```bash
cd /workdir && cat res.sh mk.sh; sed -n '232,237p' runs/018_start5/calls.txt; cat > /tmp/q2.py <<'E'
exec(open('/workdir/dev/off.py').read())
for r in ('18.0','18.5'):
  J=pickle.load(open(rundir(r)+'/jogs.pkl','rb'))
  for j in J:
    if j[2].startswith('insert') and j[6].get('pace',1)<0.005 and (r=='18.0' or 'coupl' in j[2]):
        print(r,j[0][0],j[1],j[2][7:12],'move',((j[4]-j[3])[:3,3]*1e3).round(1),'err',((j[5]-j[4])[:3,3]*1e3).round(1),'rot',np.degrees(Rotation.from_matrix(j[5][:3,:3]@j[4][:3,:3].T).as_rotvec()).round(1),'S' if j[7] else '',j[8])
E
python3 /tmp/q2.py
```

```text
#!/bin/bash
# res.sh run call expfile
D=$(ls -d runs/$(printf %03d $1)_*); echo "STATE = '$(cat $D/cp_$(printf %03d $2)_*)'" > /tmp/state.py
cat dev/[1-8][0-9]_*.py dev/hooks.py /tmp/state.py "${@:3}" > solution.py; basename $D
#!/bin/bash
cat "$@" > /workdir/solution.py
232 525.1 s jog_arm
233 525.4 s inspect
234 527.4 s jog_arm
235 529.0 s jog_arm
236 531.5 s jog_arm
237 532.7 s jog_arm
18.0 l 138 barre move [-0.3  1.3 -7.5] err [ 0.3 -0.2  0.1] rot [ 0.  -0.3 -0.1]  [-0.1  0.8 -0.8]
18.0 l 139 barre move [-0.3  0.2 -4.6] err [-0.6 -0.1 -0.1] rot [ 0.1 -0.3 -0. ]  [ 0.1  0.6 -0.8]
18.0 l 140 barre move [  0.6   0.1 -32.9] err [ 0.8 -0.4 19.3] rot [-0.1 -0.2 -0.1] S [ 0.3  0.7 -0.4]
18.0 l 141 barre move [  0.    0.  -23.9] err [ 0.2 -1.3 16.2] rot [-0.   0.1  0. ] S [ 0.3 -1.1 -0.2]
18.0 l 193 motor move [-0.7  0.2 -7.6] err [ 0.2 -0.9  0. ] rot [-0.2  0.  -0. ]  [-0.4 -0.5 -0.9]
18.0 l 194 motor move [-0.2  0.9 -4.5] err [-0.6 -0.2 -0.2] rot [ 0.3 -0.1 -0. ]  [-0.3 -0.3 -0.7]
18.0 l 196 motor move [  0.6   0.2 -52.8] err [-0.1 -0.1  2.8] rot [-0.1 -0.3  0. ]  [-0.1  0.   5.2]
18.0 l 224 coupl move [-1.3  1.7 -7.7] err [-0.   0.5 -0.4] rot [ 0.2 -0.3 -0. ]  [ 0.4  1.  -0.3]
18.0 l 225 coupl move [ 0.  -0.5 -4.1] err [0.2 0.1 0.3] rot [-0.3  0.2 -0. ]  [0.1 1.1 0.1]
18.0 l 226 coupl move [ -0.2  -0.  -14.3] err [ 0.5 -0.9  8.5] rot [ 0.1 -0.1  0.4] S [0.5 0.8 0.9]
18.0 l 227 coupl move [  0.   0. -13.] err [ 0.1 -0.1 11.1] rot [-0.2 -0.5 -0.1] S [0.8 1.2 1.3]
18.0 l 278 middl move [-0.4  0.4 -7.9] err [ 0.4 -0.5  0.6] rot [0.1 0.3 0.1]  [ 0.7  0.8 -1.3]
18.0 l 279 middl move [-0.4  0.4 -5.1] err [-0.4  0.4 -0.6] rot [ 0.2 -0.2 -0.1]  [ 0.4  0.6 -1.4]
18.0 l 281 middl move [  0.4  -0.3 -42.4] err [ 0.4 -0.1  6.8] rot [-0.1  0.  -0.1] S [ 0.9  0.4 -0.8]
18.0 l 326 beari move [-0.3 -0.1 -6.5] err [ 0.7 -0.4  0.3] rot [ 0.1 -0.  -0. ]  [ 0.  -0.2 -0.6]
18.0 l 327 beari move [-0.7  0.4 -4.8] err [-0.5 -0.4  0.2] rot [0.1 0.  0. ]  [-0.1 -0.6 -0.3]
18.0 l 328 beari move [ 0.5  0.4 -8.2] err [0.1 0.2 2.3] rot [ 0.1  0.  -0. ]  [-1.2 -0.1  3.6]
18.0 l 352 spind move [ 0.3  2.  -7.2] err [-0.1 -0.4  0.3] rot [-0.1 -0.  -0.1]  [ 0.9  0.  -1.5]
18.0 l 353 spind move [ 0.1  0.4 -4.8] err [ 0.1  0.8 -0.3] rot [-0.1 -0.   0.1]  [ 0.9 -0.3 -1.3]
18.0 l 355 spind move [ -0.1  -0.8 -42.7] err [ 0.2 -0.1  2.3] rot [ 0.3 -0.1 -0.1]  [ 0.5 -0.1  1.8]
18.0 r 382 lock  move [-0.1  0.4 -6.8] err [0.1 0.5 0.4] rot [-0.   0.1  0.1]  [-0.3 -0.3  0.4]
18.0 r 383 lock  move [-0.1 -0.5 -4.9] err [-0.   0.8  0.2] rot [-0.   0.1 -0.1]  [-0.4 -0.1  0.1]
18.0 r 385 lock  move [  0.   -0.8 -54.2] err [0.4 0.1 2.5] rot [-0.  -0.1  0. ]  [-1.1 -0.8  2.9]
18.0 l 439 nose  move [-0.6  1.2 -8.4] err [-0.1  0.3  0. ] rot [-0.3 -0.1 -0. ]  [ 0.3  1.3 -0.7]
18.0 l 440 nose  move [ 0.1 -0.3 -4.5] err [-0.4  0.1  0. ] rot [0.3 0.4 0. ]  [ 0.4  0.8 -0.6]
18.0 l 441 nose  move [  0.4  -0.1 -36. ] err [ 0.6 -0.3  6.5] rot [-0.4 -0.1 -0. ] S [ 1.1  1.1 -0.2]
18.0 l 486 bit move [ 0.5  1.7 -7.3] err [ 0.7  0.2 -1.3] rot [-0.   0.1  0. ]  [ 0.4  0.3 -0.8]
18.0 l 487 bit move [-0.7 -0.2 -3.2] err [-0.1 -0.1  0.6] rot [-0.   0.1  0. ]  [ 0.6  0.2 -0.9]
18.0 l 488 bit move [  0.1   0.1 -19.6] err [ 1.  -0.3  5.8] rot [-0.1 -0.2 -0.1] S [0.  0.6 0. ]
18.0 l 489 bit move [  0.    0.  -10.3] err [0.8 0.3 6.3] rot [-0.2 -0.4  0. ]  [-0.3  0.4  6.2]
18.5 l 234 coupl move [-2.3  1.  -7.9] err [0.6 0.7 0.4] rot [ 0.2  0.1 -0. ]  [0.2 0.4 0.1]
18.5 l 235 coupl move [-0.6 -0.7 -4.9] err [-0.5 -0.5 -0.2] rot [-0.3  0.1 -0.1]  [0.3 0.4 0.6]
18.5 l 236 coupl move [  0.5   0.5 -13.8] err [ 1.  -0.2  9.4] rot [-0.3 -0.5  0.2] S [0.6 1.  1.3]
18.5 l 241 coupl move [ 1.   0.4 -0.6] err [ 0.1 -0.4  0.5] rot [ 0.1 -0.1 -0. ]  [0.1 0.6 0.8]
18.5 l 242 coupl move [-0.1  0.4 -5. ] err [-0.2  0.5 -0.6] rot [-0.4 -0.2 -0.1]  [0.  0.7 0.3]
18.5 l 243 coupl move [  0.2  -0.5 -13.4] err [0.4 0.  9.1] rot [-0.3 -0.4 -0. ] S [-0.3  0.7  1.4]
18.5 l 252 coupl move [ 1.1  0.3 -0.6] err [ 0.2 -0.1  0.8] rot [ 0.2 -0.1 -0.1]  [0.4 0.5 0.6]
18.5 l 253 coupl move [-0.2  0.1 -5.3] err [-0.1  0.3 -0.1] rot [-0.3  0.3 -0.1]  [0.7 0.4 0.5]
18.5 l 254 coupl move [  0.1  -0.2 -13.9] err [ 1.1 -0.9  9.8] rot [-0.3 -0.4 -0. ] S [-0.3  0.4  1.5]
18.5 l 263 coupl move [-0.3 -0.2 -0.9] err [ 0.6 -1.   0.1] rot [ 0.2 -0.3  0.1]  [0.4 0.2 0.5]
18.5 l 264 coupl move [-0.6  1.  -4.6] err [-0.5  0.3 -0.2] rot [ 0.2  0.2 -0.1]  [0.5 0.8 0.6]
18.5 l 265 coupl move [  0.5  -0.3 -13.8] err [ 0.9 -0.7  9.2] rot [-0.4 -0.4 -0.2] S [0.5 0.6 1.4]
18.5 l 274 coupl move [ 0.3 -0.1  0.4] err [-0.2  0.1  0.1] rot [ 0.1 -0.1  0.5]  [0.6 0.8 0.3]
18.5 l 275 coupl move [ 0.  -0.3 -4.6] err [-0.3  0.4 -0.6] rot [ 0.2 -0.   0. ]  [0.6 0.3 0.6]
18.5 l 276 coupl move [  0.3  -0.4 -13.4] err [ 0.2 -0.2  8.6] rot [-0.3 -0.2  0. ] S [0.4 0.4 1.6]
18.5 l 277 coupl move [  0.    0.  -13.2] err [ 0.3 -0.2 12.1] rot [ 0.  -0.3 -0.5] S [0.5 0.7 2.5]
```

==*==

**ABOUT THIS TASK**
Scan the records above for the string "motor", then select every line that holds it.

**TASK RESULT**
18.0 l 193 motor move [-0.7  0.2 -7.6] err [ 0.2 -0.9  0. ] rot [-0.2  0.  -0. ]  [-0.4 -0.5 -0.9]
18.0 l 194 motor move [-0.2  0.9 -4.5] err [-0.6 -0.2 -0.2] rot [ 0.3 -0.1 -0. ]  [-0.3 -0.3 -0.7]
18.0 l 196 motor move [  0.6   0.2 -52.8] err [-0.1 -0.1  2.8] rot [-0.1 -0.3  0. ]  [-0.1  0.   5.2]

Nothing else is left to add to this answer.